Окончив чаепитие, Матвей Лазаревич ополоснул свою кружку и, укладывая ее в мешок, вполголоса высказал свои мысли:
— Пекет солнышко-то, любо. Вишь ты как, даже комарье куда-то провалилось. Худосочная тварь. Вот пчелке такая погода в самую пору. Благодать. Гудят.
Прислушавшись, Леля вдруг взметнула брови.
— Матвей Лазаревич, а ведь тут где-то поблизости поселился рой, слышите?
Старик, смешно вытянув шею, наклонил голову, чтобы уловить жужжание пчел.
— Гудят. Вот это ты, Лелька, верно. Пусть трудятся, мишке на лакомство. То да се, а я пока отдохну. Эхма…
Матвей Лазаревич разложил на камне свою телогрейку и растянулся на ней и через минуту уже заливисто храпел. Леля долго смотрела на своего спутника. Все-таки хороший старик. Вот забрался по неведомой тропе в глухомань, лег на берегу заплутавшей речонки и уснул. Впереди еще долгий путь, а что он для человека, который сдружился с тайгой.
Желая сделать Прохорову что-то приятное, Леля сняла с елки его портянки, прошла по берегу до огромного валуна, лежавшего в реке, и перебралась на него. Не успела она опуститься на колени, как щеку ее, шею и ухо ожгли пчелиные жала. Атака была столь внезапной, что Леля едва устояла на камне. Над головой жужжали пчелы, и девушка вмиг поняла, что их кто-то потревожил. Она вернулась к костру, надела сапоги, взяла ружье и пошла в ту сторону, откуда слышалось пчелиное гудение. «Медведя работа», — решила Леля.
Девушка взвела курки двустволки. Каждый ее шаг стал мягок и упруг, ни одна веточка цепкого вереска не тронула ее. Держалась она ближе к берегу, не теряя из слуха тревожного пчелиного напева. На месте давнишней гари, уже заросшей молодым осинником, вереском и иван-чаем, Леля остановилась и осмотрелась. Она не сомневалась: где-то тут поселились лесные пчелы. Вдруг сердце ее замерло, по рукам и ногам пробежал озноб. Леля увидела медведя.
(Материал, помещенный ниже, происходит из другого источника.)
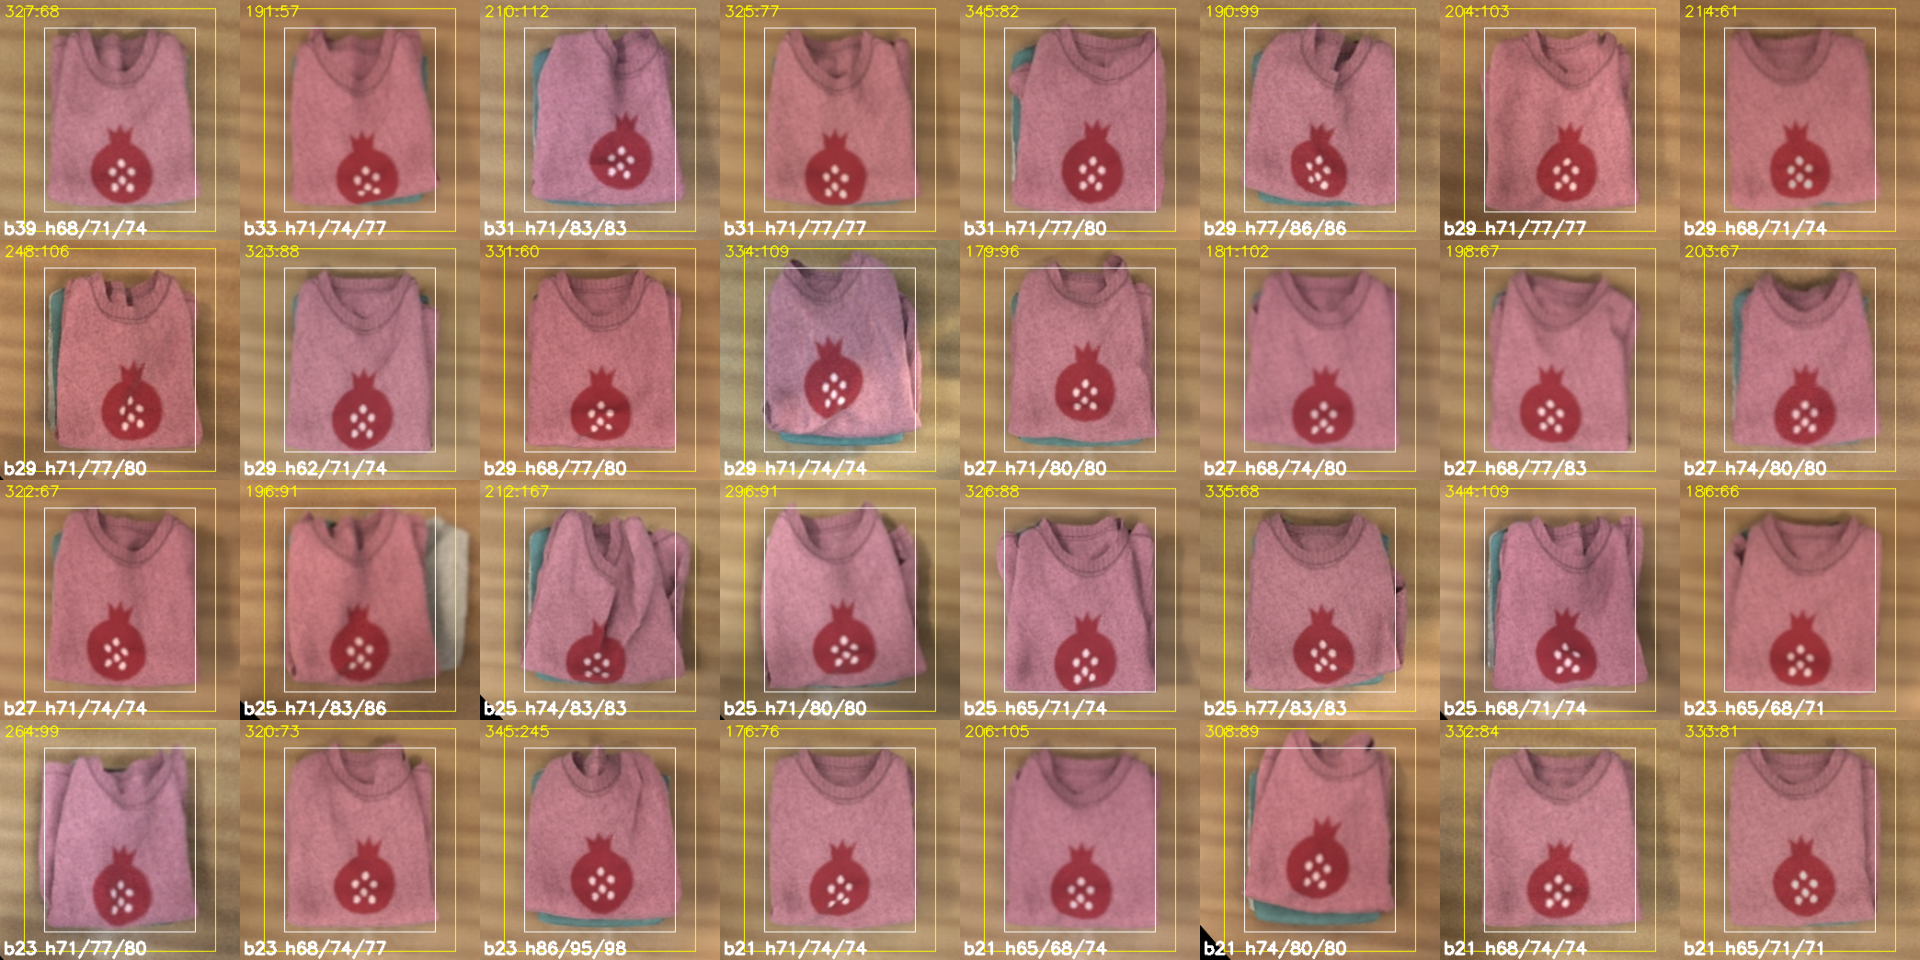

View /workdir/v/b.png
«Бежать, — мелькнуло в голове девушки. — Бежать! — И она сделала несколько шагов назад. — Что же это я — ведь у меня ружье…»
А зверь так был занят разбоем, что решительно ничего вокруг не замечал. Он сидел на большом суку кедра метрах в шести-семи от земли и, запустив лапу в дупло, пытался достать оттуда пчелиные соты. Его облепили пчелы, и зверь отчаянно мотал башкой, терся мордой о шершавый ствол дерева.
Леля стояла, не решаясь сдвинуться с места. Зверь настойчиво отбивался от пчел: запах меда вконец раздразнил его. За все время он ни разу не вытащил лапы из дупла: очевидно, оно было узко или глубоко. Самым разумным было подойти поближе и прицельным выстрелом снять лакомку с дерева, но что-то мешало Леле вскинуть ружье: может, по-ребячьи беспечная неосторожность зверя, может, его явная незащищенность, при которой даже зверя убивать преступно.
Чтобы спугнуть медведя, Леля выстрелила в воздух, и еще до того как рассеялся пороховой дым, из мелкого осинника, что тугим кольцом охватывал приметный кедр, вышел другой медведь. Матерый и ленивый, он беспокойно хватал носом тревожащий и чужой для него запах, шерсть на его загривке поднялась, маленькие глазки блеснули огнем. Он знал, где человек.